'Sense of place' in jeopardy
A threatened commodity in modern Florida

May 6, 2007
By
BILL BELLEVILLE
Special to the Orlando Sentinel


I was standing out in Jake Glisson's backyard recently, overlooking the edge of Orange Lake. Jake, now 80, grew up on the other side of that lake near a little bend in a country road called Cross Creek. His nearest neighbor was author Marjorie Kinnan Rawlings, who earned a Pulitzer for her superb depiction of people and place in her Florida-based novel The Yearling.

Jake and I were talking about the endearing worth of individuality -- and why it's a threatened commodity in modern Florida. "Well, . . . everyone in Cross Creek was a character," said Jake. "You had room to spread out, room to be one. If you tried to be a character today in a condominium with walls only six inches thick, well, they'd ask you to leave." As if in affirmation, a pair of Florida sandhill cranes glided overhead, calling in that deep haunting way they do, like a bird from another time.

I've been hearing a lot about "sense of place" lately. Last year I wrote a book about the impacts of sprawl on "community." I tried to quantify personal costs, tried to define what it means to lose a place you care about in your heart. Then, on behalf of the Florida Humanities Council, I traveled the state, fielding questions about it. I visited Bartow and Cedar Key, Lake Wales and High Springs, and dozens of other small towns.

In doing so, I learned some valuable lessons: After being channelized, paved and retrofitted, Florida is finally being recognized for its singularity. The unique natural forces that speciated Florida black bears and cranes have also shaped culture. The relic small towns and villages left are our true icons of "place" -- the heritage that Rawlings and others once celebrated.

Despite our colorful and diverse politics, Floridians are almost uniformly united in their sorrow over loss of community. When development sprawls, it affects ranchers in Polk County, farmers in Umatilla, independent merchants in Bonita Springs. Our relic small towns are all under siege by the same forces that have culturally pureed so much of the rest of Florida.

Now, the authentic place where I've moved to escape the juggernaut of sprawl is in the crosshairs. And the threat in historic downtown Sanford is a sprawl that grows not horizontally -- but vertically.

The city of Sanford has decided to let a deep-pocket developer build four nine-story high-rise towers on a tiny shoal that -- without human intervention -- would still be underwater. Citizens who publicly opposed the disparate new building heights argued modern towers adjacent to the historic district would jeopardize both cultural and architectural scale.

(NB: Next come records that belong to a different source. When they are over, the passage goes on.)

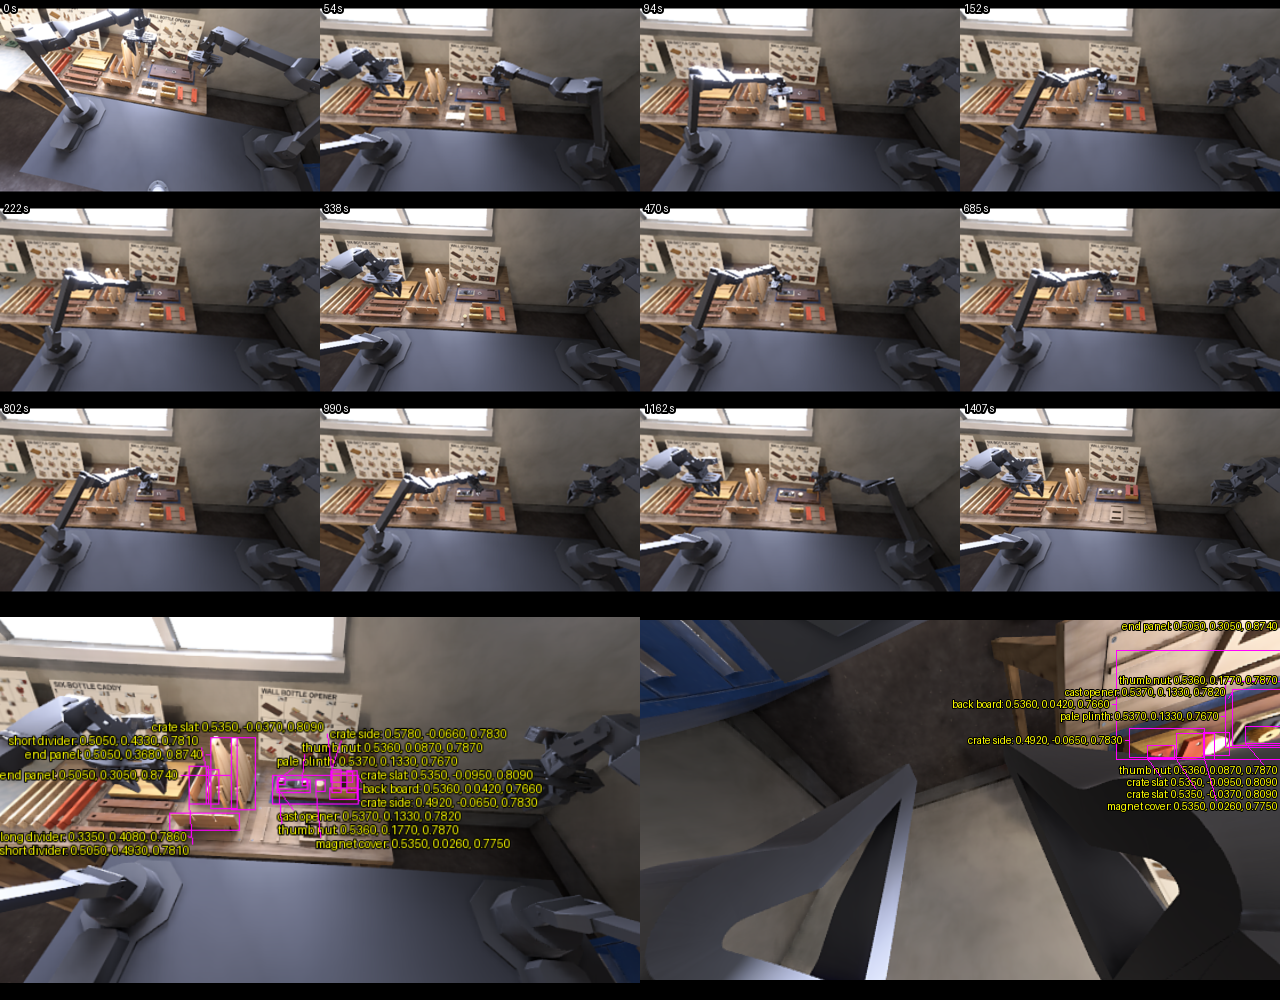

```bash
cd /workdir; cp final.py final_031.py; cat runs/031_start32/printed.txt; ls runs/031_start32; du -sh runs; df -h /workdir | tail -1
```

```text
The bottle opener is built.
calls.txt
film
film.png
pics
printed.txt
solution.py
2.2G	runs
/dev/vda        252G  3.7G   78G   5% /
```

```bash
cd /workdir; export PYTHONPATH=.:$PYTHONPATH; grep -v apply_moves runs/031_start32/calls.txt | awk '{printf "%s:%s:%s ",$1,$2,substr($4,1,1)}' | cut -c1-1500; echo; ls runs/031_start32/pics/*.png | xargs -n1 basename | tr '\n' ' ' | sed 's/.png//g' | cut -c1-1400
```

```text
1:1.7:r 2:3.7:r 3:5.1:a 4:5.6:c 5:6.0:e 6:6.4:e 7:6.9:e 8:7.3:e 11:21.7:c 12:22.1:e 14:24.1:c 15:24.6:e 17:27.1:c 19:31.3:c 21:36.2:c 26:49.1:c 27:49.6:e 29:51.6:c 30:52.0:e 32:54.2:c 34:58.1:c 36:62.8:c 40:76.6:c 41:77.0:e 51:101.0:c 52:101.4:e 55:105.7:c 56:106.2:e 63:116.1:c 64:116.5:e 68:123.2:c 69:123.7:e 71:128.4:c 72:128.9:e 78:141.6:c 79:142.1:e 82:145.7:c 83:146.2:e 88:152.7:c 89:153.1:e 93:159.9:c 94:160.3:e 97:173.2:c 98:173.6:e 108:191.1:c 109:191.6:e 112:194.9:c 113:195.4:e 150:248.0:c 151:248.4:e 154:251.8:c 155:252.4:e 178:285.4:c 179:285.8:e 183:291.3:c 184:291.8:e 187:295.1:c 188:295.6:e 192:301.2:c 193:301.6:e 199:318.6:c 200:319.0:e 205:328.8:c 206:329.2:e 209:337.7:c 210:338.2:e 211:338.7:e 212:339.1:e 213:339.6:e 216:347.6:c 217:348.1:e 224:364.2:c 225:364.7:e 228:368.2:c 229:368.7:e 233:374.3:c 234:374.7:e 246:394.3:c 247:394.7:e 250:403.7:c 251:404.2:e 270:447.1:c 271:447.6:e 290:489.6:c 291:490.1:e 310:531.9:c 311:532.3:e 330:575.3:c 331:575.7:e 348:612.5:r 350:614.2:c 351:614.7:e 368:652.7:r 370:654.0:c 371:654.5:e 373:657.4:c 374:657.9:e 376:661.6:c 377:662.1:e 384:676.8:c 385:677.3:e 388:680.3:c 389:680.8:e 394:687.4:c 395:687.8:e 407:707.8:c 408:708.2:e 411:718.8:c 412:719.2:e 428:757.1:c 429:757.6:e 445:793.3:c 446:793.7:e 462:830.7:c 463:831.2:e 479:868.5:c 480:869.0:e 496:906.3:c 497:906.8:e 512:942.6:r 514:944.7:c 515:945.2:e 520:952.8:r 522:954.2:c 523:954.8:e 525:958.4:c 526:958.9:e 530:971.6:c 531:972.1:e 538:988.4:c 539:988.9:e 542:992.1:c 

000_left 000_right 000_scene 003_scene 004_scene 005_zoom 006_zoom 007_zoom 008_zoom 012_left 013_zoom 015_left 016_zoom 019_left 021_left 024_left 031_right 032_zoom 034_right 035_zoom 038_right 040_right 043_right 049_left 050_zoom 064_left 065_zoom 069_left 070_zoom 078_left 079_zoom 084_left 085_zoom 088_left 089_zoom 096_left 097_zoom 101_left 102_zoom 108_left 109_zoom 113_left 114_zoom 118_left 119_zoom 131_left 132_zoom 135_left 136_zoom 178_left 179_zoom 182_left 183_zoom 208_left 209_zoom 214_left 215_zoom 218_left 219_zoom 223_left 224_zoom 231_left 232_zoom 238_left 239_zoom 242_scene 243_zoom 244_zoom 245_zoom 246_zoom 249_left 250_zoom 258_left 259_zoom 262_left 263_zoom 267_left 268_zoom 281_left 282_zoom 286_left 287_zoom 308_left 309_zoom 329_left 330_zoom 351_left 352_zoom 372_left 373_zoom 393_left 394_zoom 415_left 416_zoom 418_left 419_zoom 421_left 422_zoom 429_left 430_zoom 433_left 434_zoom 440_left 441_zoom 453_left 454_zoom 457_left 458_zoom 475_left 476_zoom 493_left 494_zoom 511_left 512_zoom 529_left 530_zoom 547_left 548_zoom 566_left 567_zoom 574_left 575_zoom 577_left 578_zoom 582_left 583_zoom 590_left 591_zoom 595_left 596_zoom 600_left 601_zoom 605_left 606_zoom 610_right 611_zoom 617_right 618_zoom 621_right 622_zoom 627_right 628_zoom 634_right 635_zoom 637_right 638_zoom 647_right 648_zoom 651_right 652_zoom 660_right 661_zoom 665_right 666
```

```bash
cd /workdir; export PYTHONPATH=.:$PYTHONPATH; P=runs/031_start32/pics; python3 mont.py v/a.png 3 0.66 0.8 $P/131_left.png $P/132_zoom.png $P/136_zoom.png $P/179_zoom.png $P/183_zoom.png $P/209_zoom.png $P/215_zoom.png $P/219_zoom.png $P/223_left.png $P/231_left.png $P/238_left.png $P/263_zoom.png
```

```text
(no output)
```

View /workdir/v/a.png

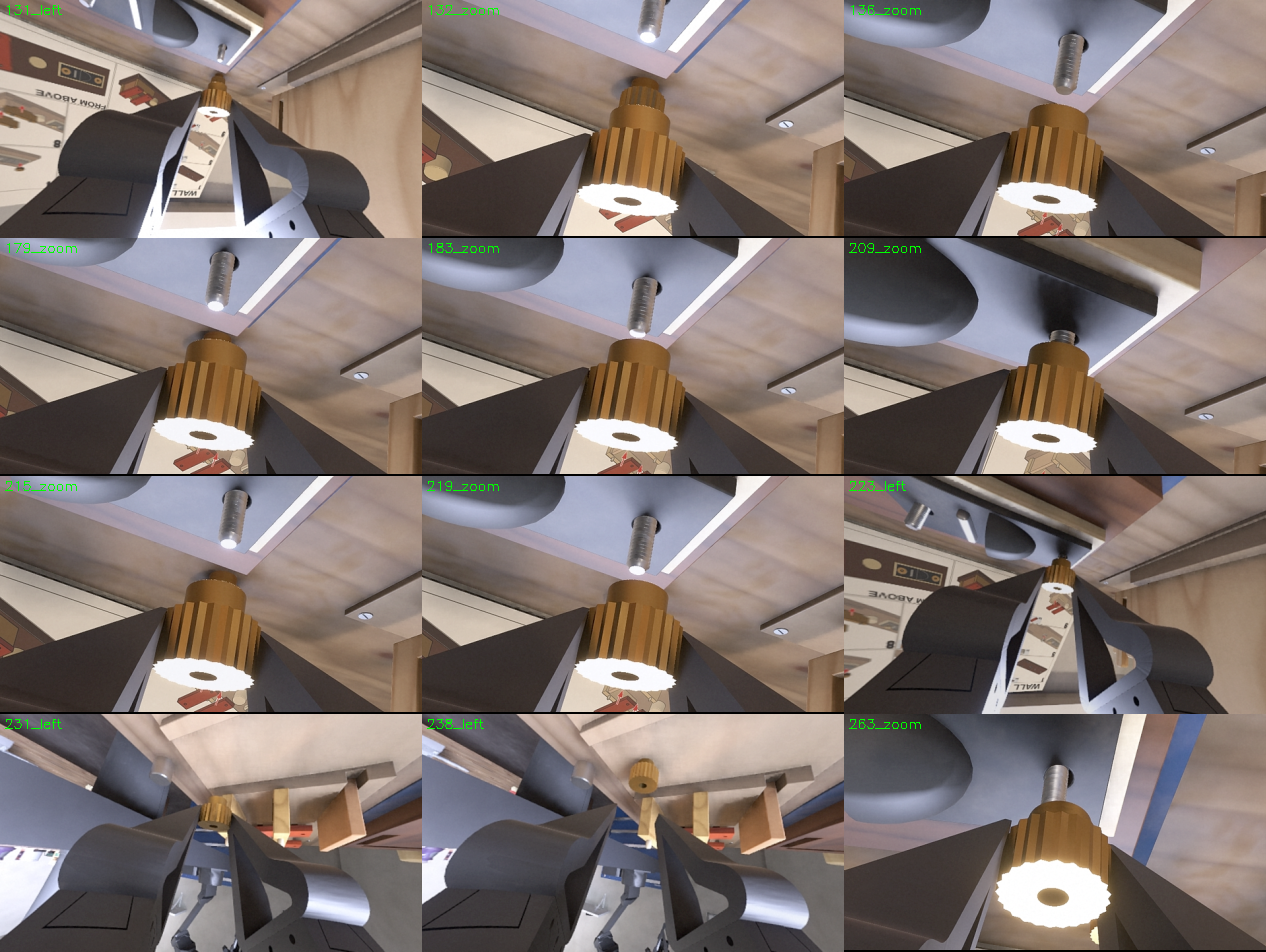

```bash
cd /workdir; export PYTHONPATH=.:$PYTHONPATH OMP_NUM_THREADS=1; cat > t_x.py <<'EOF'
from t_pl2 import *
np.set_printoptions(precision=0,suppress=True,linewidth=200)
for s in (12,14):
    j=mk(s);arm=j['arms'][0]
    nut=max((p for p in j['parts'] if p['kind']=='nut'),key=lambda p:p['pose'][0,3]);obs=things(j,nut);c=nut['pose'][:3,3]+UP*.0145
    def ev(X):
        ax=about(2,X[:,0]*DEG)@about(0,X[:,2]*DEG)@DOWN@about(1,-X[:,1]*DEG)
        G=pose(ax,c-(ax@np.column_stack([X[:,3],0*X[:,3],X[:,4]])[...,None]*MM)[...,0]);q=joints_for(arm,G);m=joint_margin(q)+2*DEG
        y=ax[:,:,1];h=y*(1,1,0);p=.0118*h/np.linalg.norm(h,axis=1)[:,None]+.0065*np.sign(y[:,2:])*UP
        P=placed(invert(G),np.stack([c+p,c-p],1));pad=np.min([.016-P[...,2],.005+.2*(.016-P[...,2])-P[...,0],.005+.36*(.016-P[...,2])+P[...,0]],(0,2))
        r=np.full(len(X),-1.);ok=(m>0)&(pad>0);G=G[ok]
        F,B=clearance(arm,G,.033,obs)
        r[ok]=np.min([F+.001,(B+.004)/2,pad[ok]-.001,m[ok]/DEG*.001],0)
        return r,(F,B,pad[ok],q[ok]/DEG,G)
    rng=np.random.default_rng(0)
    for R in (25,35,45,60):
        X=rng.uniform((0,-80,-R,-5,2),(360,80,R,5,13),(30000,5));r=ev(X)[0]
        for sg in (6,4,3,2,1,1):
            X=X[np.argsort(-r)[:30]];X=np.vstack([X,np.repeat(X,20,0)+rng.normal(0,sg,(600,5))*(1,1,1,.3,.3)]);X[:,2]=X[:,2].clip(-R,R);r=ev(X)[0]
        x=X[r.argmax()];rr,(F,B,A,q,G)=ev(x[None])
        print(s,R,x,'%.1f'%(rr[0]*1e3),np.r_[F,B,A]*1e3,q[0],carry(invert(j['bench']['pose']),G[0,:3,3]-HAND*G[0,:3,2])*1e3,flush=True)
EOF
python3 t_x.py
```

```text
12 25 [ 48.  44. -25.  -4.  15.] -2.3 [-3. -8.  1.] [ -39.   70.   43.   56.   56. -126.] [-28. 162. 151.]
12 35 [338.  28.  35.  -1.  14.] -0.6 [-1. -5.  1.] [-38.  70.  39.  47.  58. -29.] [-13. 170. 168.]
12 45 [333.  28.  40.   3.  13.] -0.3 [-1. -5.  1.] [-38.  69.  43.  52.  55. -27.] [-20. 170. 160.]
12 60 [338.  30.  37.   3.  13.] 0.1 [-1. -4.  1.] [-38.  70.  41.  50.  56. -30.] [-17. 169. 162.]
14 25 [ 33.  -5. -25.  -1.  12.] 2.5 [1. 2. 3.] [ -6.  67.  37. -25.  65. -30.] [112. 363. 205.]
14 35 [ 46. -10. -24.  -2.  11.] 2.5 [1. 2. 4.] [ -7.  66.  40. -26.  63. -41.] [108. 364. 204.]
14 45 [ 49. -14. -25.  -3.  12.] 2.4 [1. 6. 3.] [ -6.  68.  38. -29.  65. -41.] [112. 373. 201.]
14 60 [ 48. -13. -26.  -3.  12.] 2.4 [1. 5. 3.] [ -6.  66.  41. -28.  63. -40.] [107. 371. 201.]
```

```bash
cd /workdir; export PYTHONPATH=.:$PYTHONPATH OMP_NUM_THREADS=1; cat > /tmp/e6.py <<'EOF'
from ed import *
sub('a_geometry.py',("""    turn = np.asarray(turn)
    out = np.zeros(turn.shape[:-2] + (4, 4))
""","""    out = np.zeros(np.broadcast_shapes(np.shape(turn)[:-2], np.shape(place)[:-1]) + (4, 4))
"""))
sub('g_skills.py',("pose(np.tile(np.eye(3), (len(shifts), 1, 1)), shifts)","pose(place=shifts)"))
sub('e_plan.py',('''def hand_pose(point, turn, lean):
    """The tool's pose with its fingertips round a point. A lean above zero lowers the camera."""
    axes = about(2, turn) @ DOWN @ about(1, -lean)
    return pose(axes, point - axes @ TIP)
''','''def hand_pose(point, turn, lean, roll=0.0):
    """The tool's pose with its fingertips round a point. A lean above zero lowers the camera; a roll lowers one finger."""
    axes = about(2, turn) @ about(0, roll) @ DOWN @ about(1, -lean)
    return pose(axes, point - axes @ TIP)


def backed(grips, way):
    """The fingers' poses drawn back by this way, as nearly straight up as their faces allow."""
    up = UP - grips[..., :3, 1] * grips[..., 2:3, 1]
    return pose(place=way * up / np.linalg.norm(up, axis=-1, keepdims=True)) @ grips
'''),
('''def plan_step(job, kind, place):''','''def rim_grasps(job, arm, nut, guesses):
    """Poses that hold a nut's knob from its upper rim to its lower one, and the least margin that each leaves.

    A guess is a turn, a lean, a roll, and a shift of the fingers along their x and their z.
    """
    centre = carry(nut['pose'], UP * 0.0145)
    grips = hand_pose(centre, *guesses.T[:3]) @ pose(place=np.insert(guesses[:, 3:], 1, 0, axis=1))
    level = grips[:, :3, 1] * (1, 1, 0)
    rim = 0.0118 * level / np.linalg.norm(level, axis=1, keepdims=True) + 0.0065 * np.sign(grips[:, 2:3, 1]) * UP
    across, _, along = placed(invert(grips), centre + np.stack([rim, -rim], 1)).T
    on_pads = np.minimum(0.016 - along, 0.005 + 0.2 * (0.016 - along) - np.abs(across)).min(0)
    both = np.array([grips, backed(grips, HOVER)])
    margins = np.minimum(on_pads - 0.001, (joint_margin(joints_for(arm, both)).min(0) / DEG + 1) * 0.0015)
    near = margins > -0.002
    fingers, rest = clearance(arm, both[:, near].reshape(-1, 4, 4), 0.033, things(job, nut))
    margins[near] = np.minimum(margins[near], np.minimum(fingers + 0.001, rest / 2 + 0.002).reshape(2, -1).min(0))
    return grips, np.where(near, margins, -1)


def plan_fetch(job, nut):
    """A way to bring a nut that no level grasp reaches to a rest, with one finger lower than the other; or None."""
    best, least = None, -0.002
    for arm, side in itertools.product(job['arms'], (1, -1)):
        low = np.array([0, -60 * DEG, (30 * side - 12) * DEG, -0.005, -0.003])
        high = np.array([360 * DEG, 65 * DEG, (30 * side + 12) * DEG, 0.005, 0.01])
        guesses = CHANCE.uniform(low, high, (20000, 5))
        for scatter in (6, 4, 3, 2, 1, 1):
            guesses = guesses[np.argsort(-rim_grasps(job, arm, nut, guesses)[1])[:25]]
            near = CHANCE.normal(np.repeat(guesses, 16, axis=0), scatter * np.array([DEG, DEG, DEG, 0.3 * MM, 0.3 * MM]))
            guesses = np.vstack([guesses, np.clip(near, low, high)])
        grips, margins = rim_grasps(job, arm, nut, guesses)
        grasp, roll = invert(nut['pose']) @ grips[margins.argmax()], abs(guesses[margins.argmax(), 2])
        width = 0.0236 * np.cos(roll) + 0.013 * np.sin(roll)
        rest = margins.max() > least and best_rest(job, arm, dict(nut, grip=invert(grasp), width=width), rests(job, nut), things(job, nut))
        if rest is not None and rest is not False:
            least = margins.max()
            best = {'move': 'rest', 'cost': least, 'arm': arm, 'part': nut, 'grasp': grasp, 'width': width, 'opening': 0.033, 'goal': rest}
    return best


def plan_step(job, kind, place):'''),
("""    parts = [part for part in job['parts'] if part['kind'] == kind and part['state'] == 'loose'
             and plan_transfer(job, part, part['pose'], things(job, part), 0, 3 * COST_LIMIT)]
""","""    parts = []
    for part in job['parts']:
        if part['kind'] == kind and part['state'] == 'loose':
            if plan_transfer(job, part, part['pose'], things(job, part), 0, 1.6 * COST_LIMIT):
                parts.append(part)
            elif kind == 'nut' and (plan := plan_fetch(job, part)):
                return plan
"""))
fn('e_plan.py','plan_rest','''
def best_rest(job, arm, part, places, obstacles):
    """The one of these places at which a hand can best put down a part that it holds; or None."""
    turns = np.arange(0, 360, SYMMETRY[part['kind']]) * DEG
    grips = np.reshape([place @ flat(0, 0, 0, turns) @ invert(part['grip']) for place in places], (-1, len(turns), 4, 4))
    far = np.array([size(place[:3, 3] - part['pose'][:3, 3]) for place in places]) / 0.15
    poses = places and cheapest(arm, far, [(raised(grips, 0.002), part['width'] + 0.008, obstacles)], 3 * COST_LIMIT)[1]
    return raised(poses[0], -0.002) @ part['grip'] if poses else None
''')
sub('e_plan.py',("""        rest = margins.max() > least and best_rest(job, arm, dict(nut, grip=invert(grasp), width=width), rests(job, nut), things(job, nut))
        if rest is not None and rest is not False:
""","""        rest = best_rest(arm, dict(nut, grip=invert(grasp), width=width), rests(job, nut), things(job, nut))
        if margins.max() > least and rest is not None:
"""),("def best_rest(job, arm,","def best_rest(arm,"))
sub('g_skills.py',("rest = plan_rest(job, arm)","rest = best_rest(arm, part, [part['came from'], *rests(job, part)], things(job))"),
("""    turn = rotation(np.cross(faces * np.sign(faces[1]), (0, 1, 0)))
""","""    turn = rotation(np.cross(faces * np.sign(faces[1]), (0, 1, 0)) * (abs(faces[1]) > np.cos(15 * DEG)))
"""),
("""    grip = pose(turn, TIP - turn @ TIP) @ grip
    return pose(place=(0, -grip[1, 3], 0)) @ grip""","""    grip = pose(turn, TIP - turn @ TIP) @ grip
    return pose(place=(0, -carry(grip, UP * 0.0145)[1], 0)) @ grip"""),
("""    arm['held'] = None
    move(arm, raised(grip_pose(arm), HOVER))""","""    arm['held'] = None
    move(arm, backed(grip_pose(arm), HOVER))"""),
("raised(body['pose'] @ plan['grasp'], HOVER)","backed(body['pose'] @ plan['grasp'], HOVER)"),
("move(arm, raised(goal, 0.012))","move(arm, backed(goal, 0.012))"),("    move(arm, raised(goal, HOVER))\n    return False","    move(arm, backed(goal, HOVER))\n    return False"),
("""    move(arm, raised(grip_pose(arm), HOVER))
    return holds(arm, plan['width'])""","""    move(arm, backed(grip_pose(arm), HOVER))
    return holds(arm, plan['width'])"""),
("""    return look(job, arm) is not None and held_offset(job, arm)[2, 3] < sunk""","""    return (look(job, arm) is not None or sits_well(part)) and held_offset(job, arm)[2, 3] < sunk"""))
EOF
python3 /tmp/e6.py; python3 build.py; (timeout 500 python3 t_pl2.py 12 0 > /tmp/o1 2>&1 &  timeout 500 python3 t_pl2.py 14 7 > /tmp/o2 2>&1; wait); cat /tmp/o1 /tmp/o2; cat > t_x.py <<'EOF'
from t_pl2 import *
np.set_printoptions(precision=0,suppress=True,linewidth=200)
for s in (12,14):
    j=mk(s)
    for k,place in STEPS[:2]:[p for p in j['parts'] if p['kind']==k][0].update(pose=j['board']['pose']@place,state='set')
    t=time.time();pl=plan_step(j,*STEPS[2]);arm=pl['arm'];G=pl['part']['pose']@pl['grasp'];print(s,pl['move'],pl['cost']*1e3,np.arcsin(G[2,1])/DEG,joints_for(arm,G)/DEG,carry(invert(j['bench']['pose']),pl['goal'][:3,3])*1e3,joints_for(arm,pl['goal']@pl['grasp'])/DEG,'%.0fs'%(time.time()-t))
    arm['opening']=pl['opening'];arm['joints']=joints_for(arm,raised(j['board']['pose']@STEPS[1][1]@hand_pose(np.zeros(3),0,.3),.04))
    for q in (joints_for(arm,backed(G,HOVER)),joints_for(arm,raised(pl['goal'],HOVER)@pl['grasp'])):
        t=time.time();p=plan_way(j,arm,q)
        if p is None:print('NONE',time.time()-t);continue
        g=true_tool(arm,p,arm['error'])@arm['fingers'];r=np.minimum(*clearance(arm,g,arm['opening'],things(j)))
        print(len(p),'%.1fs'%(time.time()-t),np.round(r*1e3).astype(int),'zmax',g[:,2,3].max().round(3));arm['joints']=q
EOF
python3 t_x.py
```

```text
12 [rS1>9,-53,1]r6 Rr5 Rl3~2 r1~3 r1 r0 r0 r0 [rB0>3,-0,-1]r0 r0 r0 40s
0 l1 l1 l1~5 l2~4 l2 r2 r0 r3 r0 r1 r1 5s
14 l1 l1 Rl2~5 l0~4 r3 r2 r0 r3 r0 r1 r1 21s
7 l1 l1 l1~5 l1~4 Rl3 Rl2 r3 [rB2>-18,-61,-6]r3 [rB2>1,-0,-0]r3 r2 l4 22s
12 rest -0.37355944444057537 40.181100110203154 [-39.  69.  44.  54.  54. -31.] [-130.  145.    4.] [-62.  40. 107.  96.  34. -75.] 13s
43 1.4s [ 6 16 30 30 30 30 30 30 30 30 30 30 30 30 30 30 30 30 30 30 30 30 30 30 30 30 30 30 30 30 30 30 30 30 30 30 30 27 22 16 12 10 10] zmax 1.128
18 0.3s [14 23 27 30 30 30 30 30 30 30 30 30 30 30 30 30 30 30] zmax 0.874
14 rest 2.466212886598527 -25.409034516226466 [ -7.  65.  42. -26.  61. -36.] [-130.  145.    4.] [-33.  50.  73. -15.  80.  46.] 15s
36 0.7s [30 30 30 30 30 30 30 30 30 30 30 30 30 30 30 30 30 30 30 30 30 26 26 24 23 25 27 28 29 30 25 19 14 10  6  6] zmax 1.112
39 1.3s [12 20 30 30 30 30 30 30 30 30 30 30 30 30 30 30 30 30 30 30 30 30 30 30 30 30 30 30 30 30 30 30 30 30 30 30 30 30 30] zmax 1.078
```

Nearly all of those opposed were residents of the historic district. Nearly all who favored vertical sprawl were builders, Realtors and developers. One proponent said a tall skyline makes you think "something important is happening there." Those concerned Sanford is squandering its retro charm were labeled handwringers who "think the sky is falling."

Step outside of Florida for a moment: In his book Collapse, Professor Jared Diamond says when the interests of the decision-making elite clash with that of the average citizens, those elite "are likely to do things that profit themselves, regardless of whether those actions hurt everybody else." According to attorney Leslie Blackner, president of Florida Hometown Democracy, the power elite in Florida are developers who, working in tandem with elected officials, control land-use politics.

There are solutions. For instance, "New Urbanism" planning that clusters residents and mirrors the mixed use of small towns can work. But it pales when compared with a real-life small town. Indeed, a 2002 study by the University of Florida's Levin School of Law found annual economic activities driven by historic preservation amounted to $4.2 billion statewide.

Nonetheless, the mom and pop restaurants, barbershops, clothing stores and bookshops that still exist inside our relic towns are hanging on for dear life. Schemes to make money overnight will spell their end unless leaders with a sense of context come to their rescue.

"There is an affinity," Rawlings once wrote, "between people and place." When we manipulate place, what will it do to the people who were once shaped by it? Will a retention pond and a high-rise tower inspire and inform the landscape -- or will they isolate us from it?

And when we are surrounded on four sides by Jake Glisson's thin six-inch-thick walls, what kind of characters, ultimately, can we really be?

Bill Belleville is an award-winning author and documentary filmmaker specializing in nature and conservation. He lives in Sanford.